Björk + Dirty Projectors // Mount Wittenburg Orca // 24.10.11 // Domino Records
The first thing you’re going to notice about this collaberation is the sheer sparseness of the arrangements. All Björk and Dirty Projectors have given themselves to work with are acoustic guitar, some very understated bass, so-subtle-you’d-almost-miss-it synths and vocal harmonies, though the resulting sound is a very complex, multi-layered one.
The EP of 7 tracks is a concept album sung from the perspectives of a pod of orcas (sung by Björk and Projectors’ chorus trio) and one seemingly very isolated human (sung by the Projectors’ auteur David Longstreth). And if there is one part of this album which really shines, it’s the vocals. As complex interplays of vocal harmonies crest and break over the listener in a pleasantly whale-like way.

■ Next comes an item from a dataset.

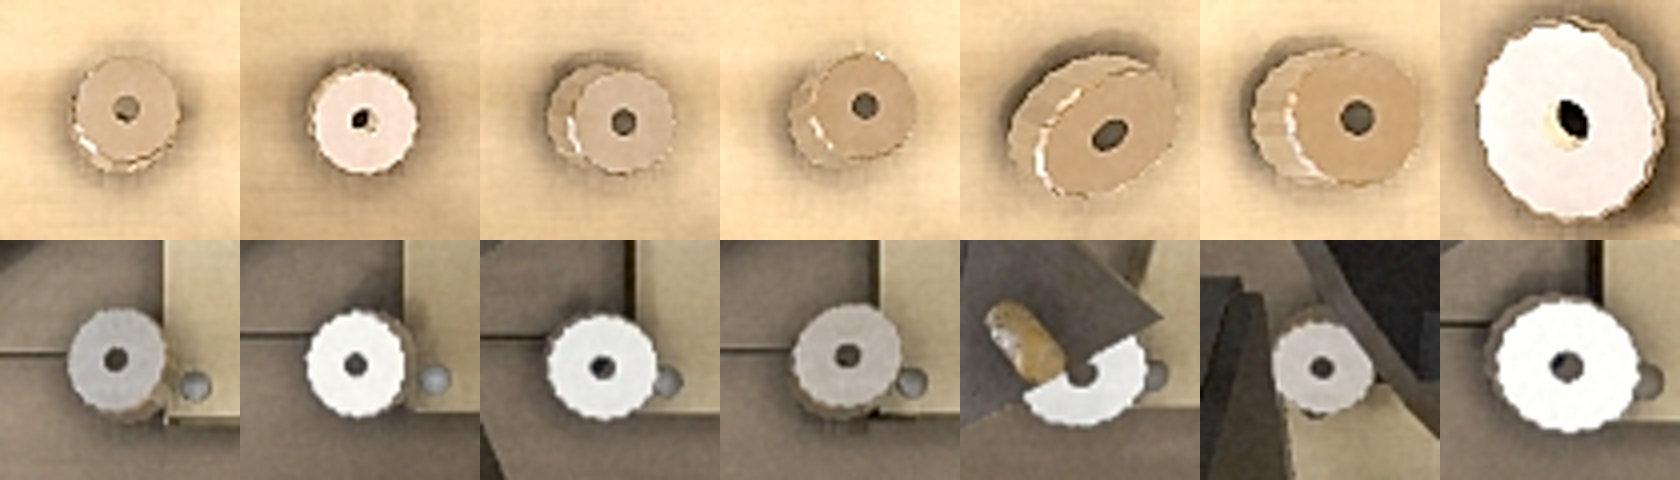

The whimiscal choice of subject for the album, however, does the vocal talents no favours, as the lyrics frequently decend into saccharine idealism and the niéve song style gets quite grating after a while. “Beautiful mother up ahead of us, can you see us play inside the waves” is one such line. It was, for me, too cringeworthy to quite bear, and the overall pro-nature/anti-whaling message of the thing, whilst good, is treated in such a starry-eyed way that it could almost have been written by a 9-year old who has just learned about environmental damage. Yes David, we get it, whales are nice, humans do bad things to nature, well done.
The feeling I get from this album is, sadly, simply “meh” – I can’t fault the musicianship, but the overall effect is somewhat underwhelming. It’s like if Heston Blumenthal cooked you dinner and all you got was a bacon sandwich. There’s nothing wrong with a bacon sandwich, but you would have expected more. Ultimately, it’s a nice album to listen to in the bath, but its not much to write home about, though I fully expect it to turn up in some sickeningly quirky hipster film sooner or later.